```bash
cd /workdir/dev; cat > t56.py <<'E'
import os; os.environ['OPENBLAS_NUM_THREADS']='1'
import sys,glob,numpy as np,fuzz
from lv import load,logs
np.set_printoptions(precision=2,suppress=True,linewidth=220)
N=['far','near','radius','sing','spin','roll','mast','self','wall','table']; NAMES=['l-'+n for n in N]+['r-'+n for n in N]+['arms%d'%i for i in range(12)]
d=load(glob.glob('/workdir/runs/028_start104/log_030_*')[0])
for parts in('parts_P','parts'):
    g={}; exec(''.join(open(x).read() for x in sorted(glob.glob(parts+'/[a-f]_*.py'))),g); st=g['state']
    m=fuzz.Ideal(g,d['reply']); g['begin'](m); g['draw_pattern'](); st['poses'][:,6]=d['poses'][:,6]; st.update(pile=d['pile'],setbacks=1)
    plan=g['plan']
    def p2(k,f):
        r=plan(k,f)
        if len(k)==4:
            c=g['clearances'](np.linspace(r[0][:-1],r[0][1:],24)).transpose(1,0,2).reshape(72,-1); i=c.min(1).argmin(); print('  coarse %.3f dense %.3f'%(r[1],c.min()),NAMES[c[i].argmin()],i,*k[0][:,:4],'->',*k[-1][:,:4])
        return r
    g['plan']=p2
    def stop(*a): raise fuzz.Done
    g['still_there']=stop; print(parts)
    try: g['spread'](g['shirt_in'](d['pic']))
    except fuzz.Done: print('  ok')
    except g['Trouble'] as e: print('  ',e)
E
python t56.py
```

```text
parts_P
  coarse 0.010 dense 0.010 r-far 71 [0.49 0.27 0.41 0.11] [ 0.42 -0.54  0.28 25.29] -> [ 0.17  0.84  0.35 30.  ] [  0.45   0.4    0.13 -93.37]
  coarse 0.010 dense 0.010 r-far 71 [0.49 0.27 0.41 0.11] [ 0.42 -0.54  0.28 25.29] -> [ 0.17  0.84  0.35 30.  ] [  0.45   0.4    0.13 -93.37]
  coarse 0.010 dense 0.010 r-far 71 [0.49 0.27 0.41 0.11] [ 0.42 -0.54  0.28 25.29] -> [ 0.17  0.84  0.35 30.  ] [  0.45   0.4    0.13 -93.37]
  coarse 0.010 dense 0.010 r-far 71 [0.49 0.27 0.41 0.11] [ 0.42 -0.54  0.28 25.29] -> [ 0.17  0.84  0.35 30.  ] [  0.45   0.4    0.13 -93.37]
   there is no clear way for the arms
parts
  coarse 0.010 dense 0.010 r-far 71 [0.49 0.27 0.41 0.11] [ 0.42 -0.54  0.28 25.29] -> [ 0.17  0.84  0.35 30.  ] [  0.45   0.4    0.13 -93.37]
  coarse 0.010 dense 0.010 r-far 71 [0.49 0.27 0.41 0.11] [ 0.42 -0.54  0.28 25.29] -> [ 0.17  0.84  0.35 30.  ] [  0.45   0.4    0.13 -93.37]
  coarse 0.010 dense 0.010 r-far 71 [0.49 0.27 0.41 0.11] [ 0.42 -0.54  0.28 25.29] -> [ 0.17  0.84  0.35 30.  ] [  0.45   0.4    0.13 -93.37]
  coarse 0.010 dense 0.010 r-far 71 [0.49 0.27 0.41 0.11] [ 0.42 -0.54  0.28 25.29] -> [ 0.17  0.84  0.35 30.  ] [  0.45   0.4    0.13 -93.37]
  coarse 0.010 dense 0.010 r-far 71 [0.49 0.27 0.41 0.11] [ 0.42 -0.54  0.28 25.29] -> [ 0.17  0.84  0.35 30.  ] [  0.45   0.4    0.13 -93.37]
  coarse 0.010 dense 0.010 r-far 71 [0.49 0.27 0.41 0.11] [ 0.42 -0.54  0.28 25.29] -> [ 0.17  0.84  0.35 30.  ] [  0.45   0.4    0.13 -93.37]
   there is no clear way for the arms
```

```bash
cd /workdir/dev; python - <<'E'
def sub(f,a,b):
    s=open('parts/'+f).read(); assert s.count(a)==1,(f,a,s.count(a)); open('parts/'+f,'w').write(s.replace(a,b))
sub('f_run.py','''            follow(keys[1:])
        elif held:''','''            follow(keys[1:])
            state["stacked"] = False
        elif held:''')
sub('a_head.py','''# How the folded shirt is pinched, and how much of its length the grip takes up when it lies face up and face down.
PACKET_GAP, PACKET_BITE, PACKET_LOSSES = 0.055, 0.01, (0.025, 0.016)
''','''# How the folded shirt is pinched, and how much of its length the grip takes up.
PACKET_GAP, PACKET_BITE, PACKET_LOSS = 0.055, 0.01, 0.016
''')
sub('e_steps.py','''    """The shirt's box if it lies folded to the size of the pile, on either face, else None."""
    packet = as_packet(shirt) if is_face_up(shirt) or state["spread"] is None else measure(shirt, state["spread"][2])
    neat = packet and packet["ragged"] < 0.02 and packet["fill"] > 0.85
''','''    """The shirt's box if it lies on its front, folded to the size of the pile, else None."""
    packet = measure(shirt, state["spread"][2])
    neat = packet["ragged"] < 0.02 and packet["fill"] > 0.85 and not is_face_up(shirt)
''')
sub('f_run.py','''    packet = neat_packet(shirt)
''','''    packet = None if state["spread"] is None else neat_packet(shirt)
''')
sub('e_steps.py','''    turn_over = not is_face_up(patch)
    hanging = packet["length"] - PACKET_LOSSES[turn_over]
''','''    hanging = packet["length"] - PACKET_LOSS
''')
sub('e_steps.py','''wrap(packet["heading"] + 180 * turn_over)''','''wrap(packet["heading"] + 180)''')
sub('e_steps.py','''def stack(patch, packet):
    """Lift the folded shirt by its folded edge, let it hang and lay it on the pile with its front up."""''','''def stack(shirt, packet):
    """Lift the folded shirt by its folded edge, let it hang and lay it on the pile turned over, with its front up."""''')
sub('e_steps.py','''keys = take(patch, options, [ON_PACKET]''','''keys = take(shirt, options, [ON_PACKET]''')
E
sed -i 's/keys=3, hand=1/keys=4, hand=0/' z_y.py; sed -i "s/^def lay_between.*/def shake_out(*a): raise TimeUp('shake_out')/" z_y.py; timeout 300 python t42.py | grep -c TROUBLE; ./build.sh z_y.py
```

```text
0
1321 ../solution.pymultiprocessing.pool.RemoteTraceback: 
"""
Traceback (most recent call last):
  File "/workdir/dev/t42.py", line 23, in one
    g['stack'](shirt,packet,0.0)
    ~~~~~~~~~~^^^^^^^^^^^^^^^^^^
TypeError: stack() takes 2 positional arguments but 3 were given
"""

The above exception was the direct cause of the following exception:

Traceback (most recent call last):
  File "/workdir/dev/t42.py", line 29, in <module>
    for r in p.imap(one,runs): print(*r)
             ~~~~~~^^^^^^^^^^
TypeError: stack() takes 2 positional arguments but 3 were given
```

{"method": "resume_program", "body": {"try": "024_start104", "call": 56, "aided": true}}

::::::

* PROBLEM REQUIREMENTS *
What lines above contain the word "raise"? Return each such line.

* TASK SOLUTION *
    def stop(*a): raise fuzz.Done
sed -i 's/keys=3, hand=1/keys=4, hand=0/' z_y.py; sed -i "s/^def lay_between.*/def shake_out(*a): raise TimeUp('shake_out')/" z_y.py; timeout 300 python t42.py | grep -c TROUBLE; ./build.sh z_y.py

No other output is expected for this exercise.